The Mallam Nuhu Ribadu-led Petroleum Revenue Special Task Force set up by the Federal Government to recover oil revenues, in its 178-page report, indicted Allison-Madueke for handing out at least three of the seven discretionary oil licenses but did not account for $183million in signature bonuses. The Ribadu committee also reported that under Diezani’s watch, the NNPC gave out N700.5 million in loan to Sao Tome & Principe, based on instruction from the presidency.

In her running battles with the National Assembly, she was reputed to have treated legislative summons with disdain, and sometimes her appearances materialised only after she had been threatened with contempt summons.

In 2014, a Swiss- based non-governmental and advocacy organisation, Berne Declaration, also alleged that two Swiss oil trading companies–Vitol and Trafigura–in connivance with the NNPC, had ripped the country off  to the tune of about $6.8 billion in two years, which led to the joint Committee on Petroleum Resources (Downstream and Upstream) and Judiciary to summon Allison-Madueke over the alleged diversion of $8 billion meant for the Federal Government’s coffers. The $8 billion represents the under-declared amount in the crude oil swap deal.

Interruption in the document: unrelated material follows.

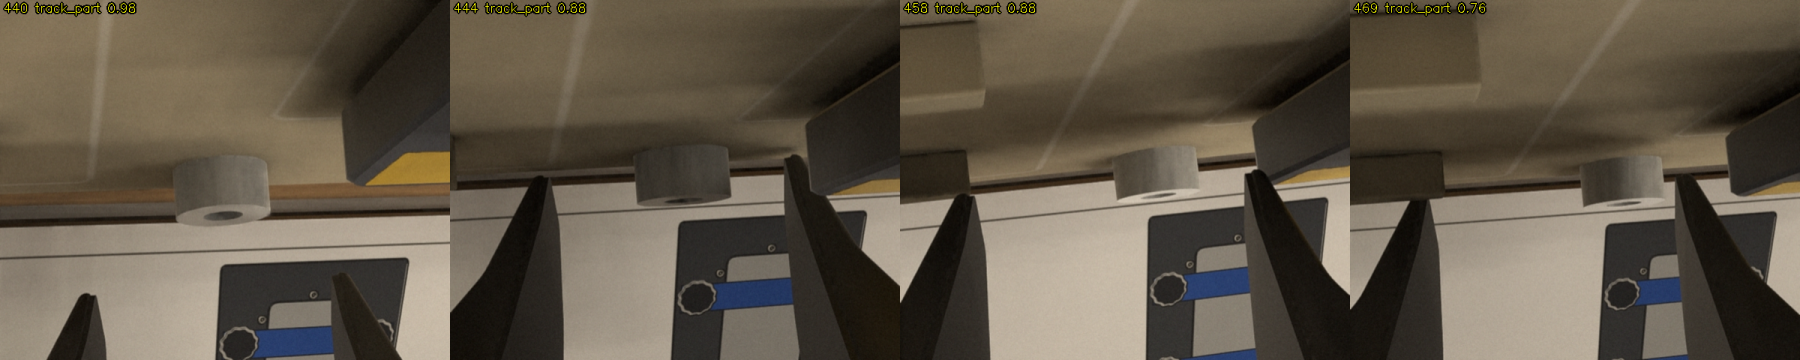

Under Diezani’s watch, the Nigeria Extractive Industries Transparency Initiative (NEITI) also accused some oil traders of under-delivering 500,075,239.3 litres of products worth $8 billion in year 2011.

Diezani is not just full of negative attributes; she had also scored some brilliant positive points. In October 2010 she became the first woman to head a country delegation at the annual Organisation of Petroleum Exporting Countries (OPEC) conference and in 2013; she was elected Alternate President of OPEC at the 164th meeting of the OPEC conference in Vienna, Austria.

However, her most shining moment was on November 27, 2014 when she got elected as the first female President of OPEC, with the media celebrating her many firsts; She was the first female executive director of Shell, Nigeria’s first female Minister of Transportation, first female Petroleum Minister of Nigeria, first female head of an OPEC country delegation to the annual OPEC Conference and first president, Gas Exporting Countries Forum (GECF).

Since 1999, Diezani has been married to Admiral Allison Madueke (rtd), a one-time Chief of Naval Staff who was at various times governor of Anambra and Imo states.